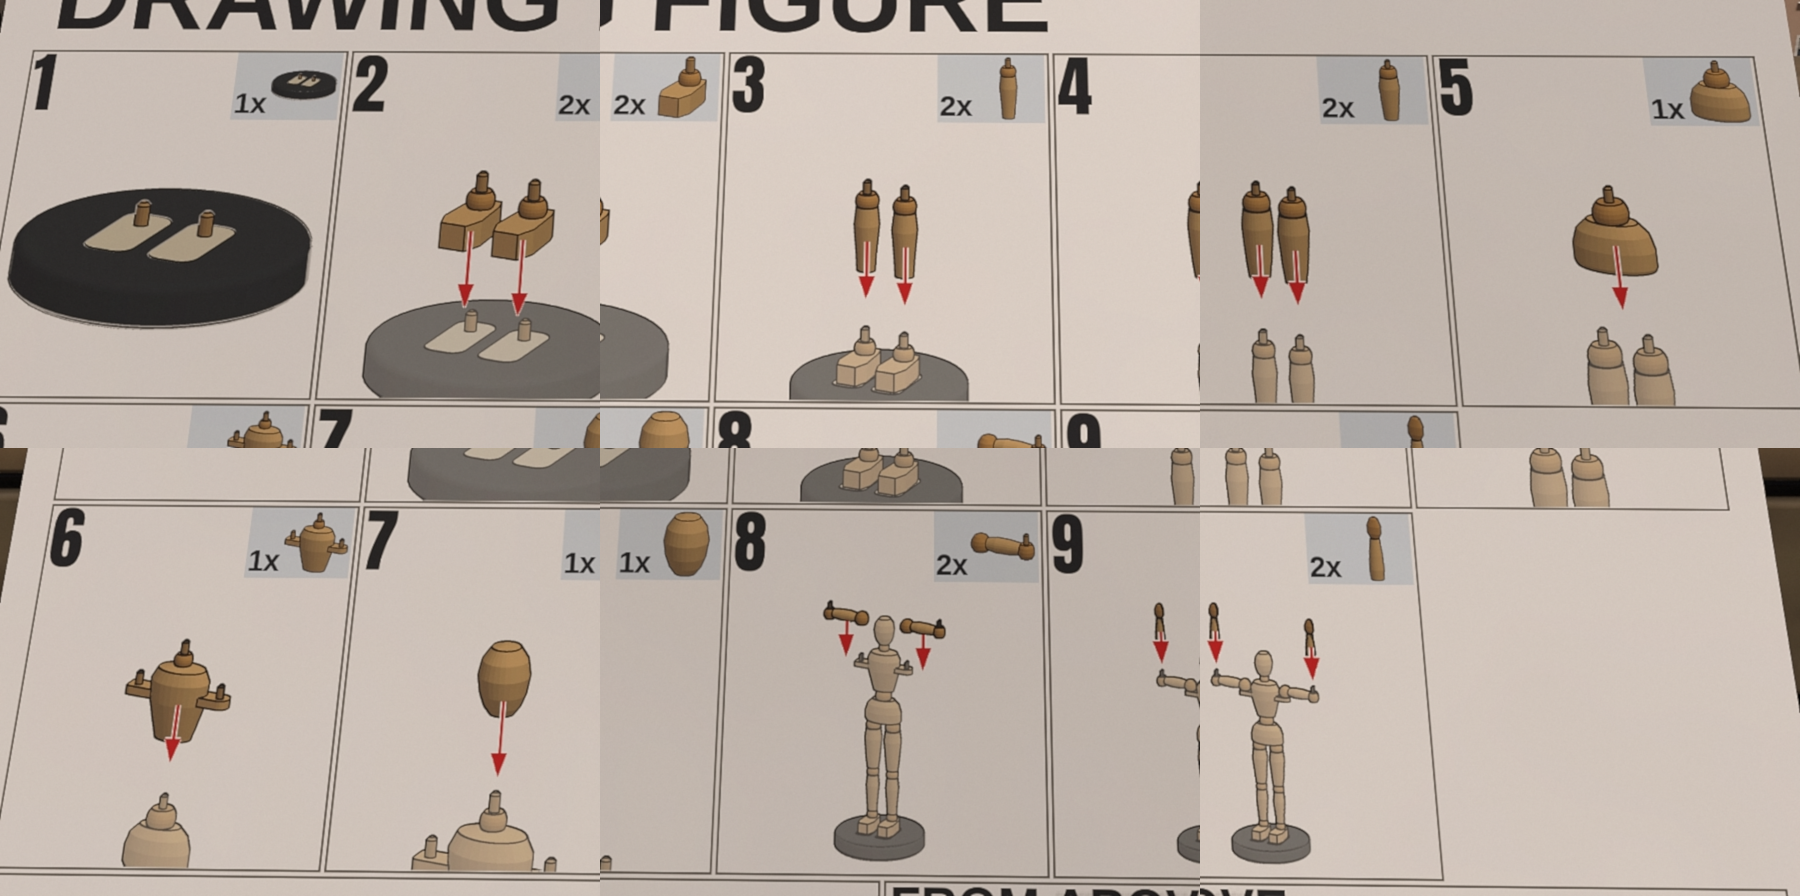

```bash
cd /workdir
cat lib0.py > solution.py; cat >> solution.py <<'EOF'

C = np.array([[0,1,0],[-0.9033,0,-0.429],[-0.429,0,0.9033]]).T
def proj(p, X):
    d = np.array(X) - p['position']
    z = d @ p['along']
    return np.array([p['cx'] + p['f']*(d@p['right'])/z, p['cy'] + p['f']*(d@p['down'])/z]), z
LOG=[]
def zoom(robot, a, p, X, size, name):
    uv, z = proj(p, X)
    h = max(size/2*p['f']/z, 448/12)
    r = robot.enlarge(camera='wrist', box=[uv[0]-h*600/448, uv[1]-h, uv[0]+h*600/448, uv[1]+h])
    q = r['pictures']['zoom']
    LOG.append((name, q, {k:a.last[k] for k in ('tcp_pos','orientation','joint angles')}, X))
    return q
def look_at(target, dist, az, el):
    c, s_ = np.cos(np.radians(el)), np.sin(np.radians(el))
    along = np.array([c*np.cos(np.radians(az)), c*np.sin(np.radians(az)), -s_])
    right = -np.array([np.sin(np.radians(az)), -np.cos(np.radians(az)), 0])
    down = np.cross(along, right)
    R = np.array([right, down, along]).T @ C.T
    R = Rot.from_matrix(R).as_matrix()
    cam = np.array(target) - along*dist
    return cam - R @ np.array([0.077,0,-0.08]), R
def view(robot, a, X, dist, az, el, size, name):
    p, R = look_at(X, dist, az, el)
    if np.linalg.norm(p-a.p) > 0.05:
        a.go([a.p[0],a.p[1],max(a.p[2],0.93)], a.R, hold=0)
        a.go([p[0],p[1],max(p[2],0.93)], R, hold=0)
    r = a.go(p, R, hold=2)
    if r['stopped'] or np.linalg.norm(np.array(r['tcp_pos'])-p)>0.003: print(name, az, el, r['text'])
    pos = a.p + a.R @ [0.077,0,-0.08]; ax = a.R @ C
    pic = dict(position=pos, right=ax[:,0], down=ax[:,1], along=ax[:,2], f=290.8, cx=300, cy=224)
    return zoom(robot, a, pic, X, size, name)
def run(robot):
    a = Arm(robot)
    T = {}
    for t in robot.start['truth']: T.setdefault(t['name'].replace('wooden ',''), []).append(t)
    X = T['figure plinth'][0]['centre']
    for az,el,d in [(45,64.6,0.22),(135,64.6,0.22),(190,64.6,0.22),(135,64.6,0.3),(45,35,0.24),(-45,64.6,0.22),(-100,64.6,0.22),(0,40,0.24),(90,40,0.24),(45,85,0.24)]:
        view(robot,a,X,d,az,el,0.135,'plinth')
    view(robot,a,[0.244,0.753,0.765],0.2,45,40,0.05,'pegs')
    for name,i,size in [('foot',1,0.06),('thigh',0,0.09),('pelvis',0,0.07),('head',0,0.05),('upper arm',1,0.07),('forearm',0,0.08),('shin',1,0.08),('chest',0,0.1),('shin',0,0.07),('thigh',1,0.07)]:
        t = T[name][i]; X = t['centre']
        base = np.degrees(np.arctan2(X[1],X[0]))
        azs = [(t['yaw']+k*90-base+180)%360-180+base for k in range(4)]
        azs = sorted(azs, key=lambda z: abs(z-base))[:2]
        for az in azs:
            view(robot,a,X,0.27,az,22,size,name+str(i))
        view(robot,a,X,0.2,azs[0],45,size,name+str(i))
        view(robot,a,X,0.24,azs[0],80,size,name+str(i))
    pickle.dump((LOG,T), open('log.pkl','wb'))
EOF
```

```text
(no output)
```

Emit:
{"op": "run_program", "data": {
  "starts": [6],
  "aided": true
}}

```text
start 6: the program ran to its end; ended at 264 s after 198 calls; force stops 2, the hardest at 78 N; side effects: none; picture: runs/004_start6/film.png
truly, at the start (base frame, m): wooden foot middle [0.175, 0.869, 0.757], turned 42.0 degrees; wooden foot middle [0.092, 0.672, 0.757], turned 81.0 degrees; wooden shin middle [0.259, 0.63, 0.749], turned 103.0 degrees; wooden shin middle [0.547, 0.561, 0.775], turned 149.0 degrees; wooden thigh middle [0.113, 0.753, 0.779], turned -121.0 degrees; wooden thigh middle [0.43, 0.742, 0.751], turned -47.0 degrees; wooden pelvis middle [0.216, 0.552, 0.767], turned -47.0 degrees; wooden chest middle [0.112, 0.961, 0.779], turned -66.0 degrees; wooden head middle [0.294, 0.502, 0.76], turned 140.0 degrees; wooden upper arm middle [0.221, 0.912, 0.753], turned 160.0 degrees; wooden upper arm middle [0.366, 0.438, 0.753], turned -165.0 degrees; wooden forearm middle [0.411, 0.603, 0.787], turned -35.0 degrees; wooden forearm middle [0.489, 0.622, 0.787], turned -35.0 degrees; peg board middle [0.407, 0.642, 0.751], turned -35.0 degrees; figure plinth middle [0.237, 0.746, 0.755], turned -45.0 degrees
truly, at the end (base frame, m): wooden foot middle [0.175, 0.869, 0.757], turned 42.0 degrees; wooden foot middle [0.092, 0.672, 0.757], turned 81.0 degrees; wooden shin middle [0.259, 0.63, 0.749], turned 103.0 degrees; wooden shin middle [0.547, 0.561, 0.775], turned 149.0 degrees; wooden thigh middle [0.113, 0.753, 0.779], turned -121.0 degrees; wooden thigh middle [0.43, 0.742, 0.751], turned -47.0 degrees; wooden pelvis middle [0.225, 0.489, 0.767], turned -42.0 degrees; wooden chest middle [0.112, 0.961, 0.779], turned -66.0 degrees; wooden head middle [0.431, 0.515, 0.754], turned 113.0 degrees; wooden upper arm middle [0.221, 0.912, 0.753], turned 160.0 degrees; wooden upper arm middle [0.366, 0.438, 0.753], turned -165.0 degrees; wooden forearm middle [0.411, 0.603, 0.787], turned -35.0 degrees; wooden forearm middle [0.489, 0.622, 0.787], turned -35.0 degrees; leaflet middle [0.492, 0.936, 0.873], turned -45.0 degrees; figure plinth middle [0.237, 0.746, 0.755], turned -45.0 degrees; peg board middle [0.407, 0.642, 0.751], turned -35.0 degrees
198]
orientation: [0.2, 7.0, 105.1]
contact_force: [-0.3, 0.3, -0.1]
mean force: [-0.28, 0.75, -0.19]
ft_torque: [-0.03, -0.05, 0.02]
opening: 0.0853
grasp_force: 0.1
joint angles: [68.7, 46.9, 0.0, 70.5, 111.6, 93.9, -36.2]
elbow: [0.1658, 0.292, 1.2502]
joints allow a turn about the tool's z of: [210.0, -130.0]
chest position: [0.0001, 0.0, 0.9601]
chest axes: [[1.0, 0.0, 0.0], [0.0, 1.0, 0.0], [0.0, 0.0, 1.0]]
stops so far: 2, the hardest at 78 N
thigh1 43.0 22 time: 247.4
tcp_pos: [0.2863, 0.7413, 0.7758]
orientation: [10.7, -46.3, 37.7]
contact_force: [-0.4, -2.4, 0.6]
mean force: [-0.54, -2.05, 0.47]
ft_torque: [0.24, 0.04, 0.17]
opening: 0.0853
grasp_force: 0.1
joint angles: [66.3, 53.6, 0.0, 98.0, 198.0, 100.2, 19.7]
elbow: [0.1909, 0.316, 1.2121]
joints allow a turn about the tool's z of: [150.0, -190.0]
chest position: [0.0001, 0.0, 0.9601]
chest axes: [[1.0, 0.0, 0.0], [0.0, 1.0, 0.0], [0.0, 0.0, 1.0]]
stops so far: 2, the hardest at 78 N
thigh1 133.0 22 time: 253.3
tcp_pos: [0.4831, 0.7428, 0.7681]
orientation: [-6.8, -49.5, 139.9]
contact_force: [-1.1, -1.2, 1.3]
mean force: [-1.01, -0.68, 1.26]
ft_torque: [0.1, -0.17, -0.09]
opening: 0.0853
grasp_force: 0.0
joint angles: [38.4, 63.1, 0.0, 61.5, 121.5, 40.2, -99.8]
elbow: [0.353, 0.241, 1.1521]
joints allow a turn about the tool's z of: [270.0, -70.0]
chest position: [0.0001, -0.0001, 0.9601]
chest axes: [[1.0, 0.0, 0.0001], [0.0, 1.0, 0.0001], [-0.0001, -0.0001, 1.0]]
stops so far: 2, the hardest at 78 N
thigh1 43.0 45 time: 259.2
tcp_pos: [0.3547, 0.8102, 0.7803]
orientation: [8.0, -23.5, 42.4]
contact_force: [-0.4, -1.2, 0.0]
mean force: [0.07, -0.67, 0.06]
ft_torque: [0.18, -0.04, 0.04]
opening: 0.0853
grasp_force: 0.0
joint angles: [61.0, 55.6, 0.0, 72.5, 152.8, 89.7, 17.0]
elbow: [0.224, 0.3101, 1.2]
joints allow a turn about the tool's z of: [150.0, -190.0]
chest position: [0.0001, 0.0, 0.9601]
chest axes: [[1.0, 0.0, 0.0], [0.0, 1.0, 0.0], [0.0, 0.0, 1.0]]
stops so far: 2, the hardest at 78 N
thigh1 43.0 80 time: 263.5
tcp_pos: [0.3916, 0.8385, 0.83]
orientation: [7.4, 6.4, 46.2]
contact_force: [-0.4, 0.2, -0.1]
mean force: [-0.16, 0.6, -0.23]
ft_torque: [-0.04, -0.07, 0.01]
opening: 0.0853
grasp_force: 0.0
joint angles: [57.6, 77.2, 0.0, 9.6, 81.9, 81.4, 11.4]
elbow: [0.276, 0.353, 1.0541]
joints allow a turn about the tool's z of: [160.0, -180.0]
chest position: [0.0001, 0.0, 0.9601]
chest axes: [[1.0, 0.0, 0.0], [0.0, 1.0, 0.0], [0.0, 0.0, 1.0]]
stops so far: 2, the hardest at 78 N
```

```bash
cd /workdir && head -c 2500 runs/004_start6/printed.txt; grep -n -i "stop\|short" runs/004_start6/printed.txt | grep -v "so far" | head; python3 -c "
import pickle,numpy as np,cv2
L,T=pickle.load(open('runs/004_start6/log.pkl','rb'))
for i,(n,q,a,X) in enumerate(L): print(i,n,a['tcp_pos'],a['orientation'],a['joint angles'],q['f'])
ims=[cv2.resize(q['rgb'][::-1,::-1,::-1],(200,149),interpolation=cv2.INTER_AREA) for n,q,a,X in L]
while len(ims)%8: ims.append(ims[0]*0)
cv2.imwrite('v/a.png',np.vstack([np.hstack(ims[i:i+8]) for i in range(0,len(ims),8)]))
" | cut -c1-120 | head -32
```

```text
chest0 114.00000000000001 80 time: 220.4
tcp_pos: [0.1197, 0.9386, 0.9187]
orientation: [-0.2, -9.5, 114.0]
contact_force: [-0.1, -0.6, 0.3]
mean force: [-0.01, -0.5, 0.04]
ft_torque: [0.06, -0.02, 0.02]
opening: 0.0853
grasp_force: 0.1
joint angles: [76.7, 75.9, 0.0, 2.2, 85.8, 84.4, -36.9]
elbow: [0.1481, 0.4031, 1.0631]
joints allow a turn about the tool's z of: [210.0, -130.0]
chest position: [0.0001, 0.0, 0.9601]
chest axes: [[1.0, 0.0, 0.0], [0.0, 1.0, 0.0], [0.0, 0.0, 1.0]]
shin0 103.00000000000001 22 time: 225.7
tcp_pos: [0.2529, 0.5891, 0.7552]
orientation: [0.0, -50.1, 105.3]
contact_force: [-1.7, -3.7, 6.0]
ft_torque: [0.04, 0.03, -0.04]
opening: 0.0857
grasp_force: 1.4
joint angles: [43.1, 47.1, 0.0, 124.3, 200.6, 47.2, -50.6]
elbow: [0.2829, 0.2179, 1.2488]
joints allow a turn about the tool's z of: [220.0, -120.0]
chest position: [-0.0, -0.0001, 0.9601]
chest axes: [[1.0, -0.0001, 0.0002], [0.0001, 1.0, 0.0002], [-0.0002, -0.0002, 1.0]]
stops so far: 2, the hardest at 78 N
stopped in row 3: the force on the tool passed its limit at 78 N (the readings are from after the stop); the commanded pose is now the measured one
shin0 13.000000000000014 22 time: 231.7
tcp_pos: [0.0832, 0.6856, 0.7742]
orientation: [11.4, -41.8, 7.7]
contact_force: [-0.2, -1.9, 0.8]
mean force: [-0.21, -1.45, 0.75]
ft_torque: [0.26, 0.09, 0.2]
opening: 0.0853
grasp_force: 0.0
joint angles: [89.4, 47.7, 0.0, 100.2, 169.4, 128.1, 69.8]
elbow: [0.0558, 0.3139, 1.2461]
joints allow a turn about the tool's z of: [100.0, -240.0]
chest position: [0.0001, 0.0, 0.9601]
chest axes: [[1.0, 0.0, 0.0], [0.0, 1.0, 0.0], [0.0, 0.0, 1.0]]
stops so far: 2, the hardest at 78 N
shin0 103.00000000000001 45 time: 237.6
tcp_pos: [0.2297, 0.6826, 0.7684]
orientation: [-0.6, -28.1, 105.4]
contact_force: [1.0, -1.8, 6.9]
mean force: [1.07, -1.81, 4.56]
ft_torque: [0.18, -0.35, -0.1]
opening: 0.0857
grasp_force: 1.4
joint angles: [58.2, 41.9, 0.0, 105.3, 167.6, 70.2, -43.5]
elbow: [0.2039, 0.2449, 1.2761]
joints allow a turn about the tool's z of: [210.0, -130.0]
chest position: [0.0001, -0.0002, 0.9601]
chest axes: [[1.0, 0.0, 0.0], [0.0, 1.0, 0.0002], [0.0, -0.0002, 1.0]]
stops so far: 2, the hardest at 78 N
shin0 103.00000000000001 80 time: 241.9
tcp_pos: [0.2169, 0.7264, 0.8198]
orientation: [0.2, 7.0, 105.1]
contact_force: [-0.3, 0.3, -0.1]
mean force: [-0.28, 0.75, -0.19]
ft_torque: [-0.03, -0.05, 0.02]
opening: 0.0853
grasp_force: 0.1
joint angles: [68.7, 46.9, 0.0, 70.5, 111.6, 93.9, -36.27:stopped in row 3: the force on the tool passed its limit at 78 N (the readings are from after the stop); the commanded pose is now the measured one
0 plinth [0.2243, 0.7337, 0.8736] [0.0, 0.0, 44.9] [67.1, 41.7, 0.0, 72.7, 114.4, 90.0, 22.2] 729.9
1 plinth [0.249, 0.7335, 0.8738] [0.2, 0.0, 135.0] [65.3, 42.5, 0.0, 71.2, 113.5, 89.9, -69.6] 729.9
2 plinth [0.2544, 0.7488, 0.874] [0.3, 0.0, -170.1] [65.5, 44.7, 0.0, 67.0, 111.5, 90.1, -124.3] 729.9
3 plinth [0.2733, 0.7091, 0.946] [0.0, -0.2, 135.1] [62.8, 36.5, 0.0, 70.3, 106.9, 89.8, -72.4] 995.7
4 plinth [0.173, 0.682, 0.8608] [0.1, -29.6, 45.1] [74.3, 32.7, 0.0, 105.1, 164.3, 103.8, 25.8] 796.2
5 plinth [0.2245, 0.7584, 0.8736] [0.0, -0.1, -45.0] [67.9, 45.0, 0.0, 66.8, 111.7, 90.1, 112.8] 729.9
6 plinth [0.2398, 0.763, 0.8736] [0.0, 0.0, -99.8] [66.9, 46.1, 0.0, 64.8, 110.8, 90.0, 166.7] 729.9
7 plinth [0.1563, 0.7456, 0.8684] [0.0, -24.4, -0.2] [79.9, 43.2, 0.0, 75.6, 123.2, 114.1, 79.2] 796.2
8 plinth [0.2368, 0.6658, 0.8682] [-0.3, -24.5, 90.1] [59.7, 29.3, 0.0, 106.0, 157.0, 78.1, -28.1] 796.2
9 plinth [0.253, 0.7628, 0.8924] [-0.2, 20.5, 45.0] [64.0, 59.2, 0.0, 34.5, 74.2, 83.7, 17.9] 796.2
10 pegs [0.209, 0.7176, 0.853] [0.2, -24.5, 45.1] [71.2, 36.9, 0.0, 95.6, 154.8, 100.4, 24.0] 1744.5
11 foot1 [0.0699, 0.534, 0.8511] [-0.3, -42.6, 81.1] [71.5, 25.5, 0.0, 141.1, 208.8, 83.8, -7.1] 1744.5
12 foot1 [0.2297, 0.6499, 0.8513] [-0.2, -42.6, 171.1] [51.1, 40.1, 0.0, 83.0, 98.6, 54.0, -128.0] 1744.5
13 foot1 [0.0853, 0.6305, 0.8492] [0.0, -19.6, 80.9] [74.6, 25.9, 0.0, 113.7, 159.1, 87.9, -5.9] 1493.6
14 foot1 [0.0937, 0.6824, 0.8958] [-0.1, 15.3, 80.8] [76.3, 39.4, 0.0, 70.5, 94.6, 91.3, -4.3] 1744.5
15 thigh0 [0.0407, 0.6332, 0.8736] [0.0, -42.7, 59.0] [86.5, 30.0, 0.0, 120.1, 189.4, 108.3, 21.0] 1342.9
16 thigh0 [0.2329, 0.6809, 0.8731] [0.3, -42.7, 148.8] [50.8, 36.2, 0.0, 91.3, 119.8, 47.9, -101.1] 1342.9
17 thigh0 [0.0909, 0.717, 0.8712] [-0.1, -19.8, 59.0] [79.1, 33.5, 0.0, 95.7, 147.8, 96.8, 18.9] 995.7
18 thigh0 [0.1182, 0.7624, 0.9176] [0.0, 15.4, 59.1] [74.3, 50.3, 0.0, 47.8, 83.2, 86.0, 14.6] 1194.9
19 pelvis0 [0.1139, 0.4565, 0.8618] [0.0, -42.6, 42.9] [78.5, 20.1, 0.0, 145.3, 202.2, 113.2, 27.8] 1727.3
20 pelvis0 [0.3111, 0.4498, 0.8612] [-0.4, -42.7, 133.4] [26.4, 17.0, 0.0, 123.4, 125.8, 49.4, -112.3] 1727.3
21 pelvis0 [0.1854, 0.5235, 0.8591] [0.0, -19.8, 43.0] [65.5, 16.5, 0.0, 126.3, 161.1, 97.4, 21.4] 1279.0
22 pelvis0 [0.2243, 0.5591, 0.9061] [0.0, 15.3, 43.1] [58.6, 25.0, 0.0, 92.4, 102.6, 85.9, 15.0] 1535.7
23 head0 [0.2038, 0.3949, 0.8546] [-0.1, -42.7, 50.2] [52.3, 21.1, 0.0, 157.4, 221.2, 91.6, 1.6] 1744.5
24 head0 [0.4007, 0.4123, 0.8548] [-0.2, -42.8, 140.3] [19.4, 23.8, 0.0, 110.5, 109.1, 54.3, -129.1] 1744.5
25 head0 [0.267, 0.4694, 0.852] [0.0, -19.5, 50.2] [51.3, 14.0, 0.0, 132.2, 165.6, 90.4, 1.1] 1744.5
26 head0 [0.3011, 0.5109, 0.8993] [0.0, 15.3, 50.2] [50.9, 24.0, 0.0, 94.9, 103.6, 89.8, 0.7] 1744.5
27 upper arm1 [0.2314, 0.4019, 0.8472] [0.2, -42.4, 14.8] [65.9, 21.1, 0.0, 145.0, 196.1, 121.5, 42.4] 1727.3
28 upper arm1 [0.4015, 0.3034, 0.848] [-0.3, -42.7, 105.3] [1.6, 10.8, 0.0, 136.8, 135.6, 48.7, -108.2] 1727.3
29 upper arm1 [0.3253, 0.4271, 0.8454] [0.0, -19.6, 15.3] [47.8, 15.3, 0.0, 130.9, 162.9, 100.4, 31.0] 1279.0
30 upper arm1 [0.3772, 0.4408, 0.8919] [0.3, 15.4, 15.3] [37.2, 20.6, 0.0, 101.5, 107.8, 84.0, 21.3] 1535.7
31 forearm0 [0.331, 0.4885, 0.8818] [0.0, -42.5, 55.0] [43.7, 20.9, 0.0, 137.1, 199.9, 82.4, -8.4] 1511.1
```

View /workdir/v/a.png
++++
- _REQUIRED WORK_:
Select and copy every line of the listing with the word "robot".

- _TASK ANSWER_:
def zoom(robot, a, p, X, size, name):
    r = robot.enlarge(camera='wrist', box=[uv[0]-h*600/448, uv[1]-h, uv[0]+h*600/448, uv[1]+h])
def view(robot, a, X, dist, az, el, size, name):
    return zoom(robot, a, pic, X, size, name)
def run(robot):
    a = Arm(robot)
    for t in robot.start['truth']: T.setdefault(t['name'].replace('wooden ',''), []).append(t)
        view(robot,a,X,d,az,el,0.135,'plinth')
    view(robot,a,[0.244,0.753,0.765],0.2,45,40,0.05,'pegs')
            view(robot,a,X,0.27,az,22,size,name+str(i))
        view(robot,a,X,0.2,azs[0],45,size,name+str(i))
        view(robot,a,X,0.24,azs[0],80,size,name+str(i))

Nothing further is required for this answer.